Tiessa schloss hastig die Tür. Sie wollte auf keinen Fall, dass er glaubte, sie habe nach ihm Ausschau gehalten. Rasch hockte sie sich auf den Boden, um das Scharleikraut zu bündeln, doch während ihre Hände arbeiteten, spitzte sie die Ohren. Hühnergegacker, Barro begrüßte den Ankömmling mit Gekläff, dann war Corba zu hören, die Ivos Namen rief. Die Mutter sprach mit ihm. Sie würde sich jetzt wohl überschwänglich für die Rettung der Tochter bedanken. Auch Ivo sagte einige Worte. Sie klangen freundlich, fast schüchtern, das übergroße Lob war ihm hörbar peinlich.
Tiessa warf die gebundenen Kräuter in einen Korb und richtete sich auf. Sie hatte das Gefühl, schwer atmen zu können, was ganz sicher an dem intensiven Geruch des Scharlei lag. Ivo war am Morgen gemeinsam mit dem Vater auf die Burg gegangen, da Jean ihn seinem Herrn Gottfried von Perche vorstellen wollte. Weshalb kam er jetzt allein, ohne den Vater, zurück? Gottfried von Perche war zwar ein guter Herr – zumindest der Vater sagte das –, aber er sollte auch eigenartig sein, nicht jeder kam mit ihm zurecht.
Draußen auf dem Hof scheuchte die Mutter das Federvieh davon und öffnete die Küchentür mit einem hastigen Ruck.
» Sieh, wer gekommen ist, Tiessa! «
Ivo wusste nicht recht, wohin er die Füße setzen sollte, denn fast der ganze Küchenboden lag voller Kräuter. Er machte weite Schritte, um keines der Blättchen zu zertreten, und behauptete lachend, die Frauen wollten ihn in die Irre führen und seine Sinne mit Kräuterduft betäuben. Dabei seien diese Mittel gar nicht notwendig, allein die Gegenwart zweier so schöner Damen versetze ihn schon in Verwirrung.
» Denk dir nur, Tiessa! Der Graf wird Ivo in seinen Dienst nehmen! « , rief Corba fröhlich.

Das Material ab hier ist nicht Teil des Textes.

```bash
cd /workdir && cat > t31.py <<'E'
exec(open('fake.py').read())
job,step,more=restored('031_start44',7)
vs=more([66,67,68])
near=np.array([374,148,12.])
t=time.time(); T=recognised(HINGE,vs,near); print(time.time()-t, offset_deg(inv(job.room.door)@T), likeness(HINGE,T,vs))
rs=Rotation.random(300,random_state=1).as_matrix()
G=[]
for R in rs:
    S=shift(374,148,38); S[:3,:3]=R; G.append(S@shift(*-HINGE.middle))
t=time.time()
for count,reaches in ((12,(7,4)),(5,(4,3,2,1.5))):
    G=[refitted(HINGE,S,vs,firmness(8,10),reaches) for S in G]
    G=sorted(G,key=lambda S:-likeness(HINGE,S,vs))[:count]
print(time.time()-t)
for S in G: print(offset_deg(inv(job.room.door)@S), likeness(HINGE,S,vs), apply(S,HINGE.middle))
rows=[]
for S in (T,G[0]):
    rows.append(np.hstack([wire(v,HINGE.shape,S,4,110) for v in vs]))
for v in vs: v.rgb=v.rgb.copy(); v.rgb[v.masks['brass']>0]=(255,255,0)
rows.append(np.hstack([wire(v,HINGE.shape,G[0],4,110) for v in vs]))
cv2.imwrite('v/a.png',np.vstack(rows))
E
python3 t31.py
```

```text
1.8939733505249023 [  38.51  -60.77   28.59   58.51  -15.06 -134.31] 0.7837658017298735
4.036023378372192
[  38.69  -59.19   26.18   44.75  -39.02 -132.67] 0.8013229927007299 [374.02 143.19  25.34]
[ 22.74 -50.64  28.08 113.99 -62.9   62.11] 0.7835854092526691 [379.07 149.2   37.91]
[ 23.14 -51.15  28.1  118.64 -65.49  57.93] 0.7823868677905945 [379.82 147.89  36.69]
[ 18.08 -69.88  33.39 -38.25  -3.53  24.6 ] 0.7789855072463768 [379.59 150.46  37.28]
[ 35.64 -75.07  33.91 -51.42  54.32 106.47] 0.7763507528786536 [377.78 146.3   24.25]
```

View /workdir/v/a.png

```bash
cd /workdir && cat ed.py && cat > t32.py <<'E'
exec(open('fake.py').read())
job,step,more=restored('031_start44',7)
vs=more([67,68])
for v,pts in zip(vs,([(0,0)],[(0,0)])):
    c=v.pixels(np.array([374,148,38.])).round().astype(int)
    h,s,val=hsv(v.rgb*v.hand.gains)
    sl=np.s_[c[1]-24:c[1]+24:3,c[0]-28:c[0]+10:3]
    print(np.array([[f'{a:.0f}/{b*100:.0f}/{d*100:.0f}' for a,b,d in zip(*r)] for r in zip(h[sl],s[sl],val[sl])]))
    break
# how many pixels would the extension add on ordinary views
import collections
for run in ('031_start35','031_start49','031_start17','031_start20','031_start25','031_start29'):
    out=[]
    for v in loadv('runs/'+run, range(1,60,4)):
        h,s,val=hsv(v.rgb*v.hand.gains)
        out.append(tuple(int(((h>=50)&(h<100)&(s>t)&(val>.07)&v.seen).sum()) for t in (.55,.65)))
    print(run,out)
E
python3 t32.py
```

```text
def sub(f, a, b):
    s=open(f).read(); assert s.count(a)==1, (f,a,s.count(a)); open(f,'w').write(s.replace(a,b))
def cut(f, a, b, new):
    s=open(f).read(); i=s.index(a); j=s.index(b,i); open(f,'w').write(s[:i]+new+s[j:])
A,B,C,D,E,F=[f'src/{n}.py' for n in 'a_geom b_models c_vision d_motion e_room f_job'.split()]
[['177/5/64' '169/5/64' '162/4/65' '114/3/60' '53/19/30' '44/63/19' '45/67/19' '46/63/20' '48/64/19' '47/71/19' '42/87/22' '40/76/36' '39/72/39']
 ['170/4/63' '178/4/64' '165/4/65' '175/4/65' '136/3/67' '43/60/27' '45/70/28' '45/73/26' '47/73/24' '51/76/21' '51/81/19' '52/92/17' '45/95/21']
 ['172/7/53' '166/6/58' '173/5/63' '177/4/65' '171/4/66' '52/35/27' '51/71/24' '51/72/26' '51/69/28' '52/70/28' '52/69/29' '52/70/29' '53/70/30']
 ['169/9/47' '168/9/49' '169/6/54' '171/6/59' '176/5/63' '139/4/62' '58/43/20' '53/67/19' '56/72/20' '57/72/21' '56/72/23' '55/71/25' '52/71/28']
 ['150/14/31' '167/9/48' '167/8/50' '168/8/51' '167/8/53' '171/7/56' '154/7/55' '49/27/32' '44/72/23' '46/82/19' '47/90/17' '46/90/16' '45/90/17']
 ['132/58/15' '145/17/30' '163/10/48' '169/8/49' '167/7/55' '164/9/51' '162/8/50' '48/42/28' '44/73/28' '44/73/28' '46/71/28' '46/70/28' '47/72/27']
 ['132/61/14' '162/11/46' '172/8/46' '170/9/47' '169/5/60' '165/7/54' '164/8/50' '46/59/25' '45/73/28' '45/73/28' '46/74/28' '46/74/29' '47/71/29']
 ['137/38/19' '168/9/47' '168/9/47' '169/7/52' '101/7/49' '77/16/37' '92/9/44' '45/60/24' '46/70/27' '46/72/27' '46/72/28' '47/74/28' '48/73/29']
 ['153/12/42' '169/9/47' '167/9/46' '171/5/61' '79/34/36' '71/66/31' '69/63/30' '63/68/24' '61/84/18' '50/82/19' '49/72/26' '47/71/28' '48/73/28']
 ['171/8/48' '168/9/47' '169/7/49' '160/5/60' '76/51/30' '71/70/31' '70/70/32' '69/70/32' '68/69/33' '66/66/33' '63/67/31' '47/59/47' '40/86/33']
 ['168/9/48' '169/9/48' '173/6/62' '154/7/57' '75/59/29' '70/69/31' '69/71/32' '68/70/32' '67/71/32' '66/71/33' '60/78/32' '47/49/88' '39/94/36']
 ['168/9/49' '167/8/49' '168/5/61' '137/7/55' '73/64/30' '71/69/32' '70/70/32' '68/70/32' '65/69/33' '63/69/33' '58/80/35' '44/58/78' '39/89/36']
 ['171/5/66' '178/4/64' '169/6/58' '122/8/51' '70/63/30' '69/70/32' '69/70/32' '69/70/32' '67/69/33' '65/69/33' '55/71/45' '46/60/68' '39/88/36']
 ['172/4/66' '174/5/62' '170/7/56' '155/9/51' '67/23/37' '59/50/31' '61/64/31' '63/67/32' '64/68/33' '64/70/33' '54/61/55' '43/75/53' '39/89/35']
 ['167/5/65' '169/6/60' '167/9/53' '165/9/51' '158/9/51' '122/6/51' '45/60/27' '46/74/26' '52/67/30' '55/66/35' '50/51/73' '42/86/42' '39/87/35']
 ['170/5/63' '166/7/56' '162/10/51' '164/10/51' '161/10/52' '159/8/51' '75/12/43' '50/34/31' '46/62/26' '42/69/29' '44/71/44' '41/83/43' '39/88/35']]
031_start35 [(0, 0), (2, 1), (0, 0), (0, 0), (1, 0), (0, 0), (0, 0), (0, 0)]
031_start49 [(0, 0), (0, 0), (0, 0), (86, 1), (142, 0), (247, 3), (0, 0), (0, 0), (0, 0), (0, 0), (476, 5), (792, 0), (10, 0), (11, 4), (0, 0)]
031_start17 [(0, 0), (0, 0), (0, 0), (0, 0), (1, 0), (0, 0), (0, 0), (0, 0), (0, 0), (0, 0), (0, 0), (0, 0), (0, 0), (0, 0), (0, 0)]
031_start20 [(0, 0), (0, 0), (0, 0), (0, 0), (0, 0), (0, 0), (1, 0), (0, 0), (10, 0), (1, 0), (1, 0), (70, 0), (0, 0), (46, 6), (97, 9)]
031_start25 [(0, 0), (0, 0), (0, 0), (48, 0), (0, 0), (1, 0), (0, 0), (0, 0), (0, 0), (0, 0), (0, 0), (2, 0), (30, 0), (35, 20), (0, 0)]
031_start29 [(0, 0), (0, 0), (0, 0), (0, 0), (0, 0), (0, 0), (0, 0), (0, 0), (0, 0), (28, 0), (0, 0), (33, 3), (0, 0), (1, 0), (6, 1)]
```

Er hatte jetzt den Blick auf Tiessa gerichtet und schien neugierig, wie sie die Nachricht aufnehmen würde. Sie lächelte, es gefiel ihr – ja, sie war sogar erleichtert.
» Ich komme, um mein Pferd und mein Gepäck zu holen « , erklärte er. » Mein Quartier wird ab jetzt oben in der Burg sein. «
Immer noch sah er sie an, fast schon zu lange, denn es wurde ihr plötzlich sehr warm.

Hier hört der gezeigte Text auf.